Há meio século optei por trilhar o caminho revolucionário e nele permaneço até hoje. Minha visão de revolução, no que mais importa, nunca mudou: é a de os explorados consciente e voluntariamente tomarem seu destino das mãos e reconstruírem a sociedade alçando o bem comum a prioridade suprema, em substituição ao lucro, à ganância e aos privilégios de ínfimas minorias. 

“Alicerces podres não sustentam edifício nenhum”

Como consequência, abomino a prática de tangê-los para a direção correta por meio de artifícios e mentiras, como se fossem debeis mentais e nós, os sábios, os devêssemos manipular para o bem deles.

 
Também mantenho até hoje a convicção de que existe uma interação dialética entre fins e meios, de forma que a adoção utilitária de meios crapulosos necessariamente respinga no objetivo almejado, conspurcando-o, por mais nobre que antes ele fosse.
 

Então, discordo frontalmente da derrubada do Temer mediante conspirações direitistas às quais esquerdistas ingênuos aderem por mero revanchismo, colocando azeitona na empada alheia. Alicerces podres não sustentam edifício nenhum, daí ser impensável nos igualarmos aos inimigos em termos de maquiavelismo barato, abrindo mão do nosso grande trunfo que é a superioridade moral.

 

Mesmo numa visão apenas pragmática a coisa emperra, porque tudo indica tratar-se de um complô visando à eleição indireta de um tucano para o mandato-tampão, possibilitando-lhe encaminhar a vitória eleitoral do seu partido em 2018.

 

Entre o nada brilhante Temer cumprindo o mandato até o fim ou sua substituição, p. ex., por um estrategista de competência comprovada como o FHC, parece-me óbvia a opção menos ruim.

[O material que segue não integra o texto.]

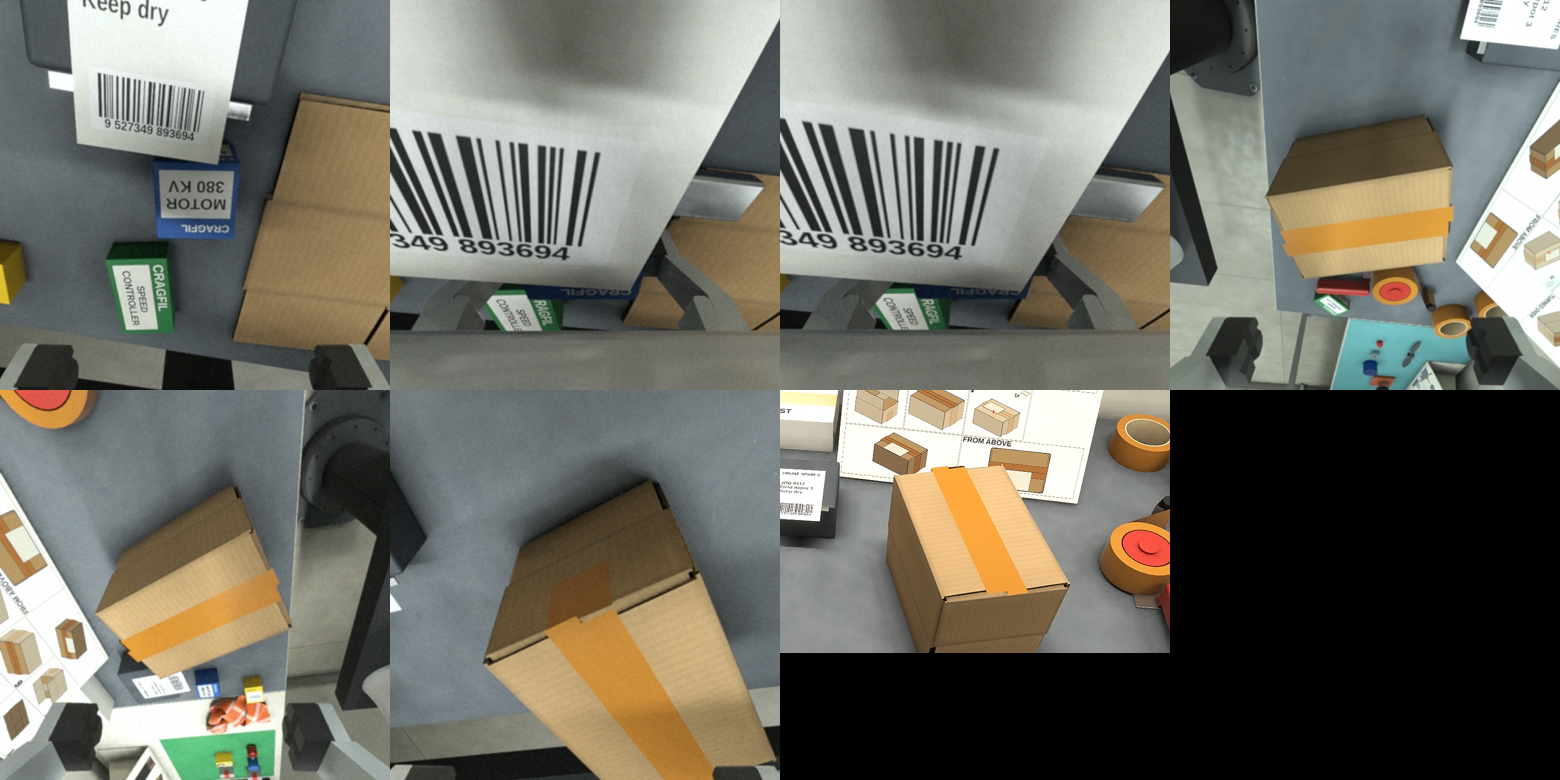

Quanto às reformas exigidas pelo grande capital, a alternativa a elas é a superação do capitalismo, o resto não passando de malabarismos com números e retórica falaciosa.
 

Qualquer partido que se resigne a governar segundo os ditames capitalistas terá de fazer o serviço sujo de impô-las, tal como Dilma Rousseff tentou –e fracassou– ao entregar a condução da política econômica ao neoliberal Joaquim Levy, um antípoda ideológico do seu desenvolvimentismo neo-keynesiano.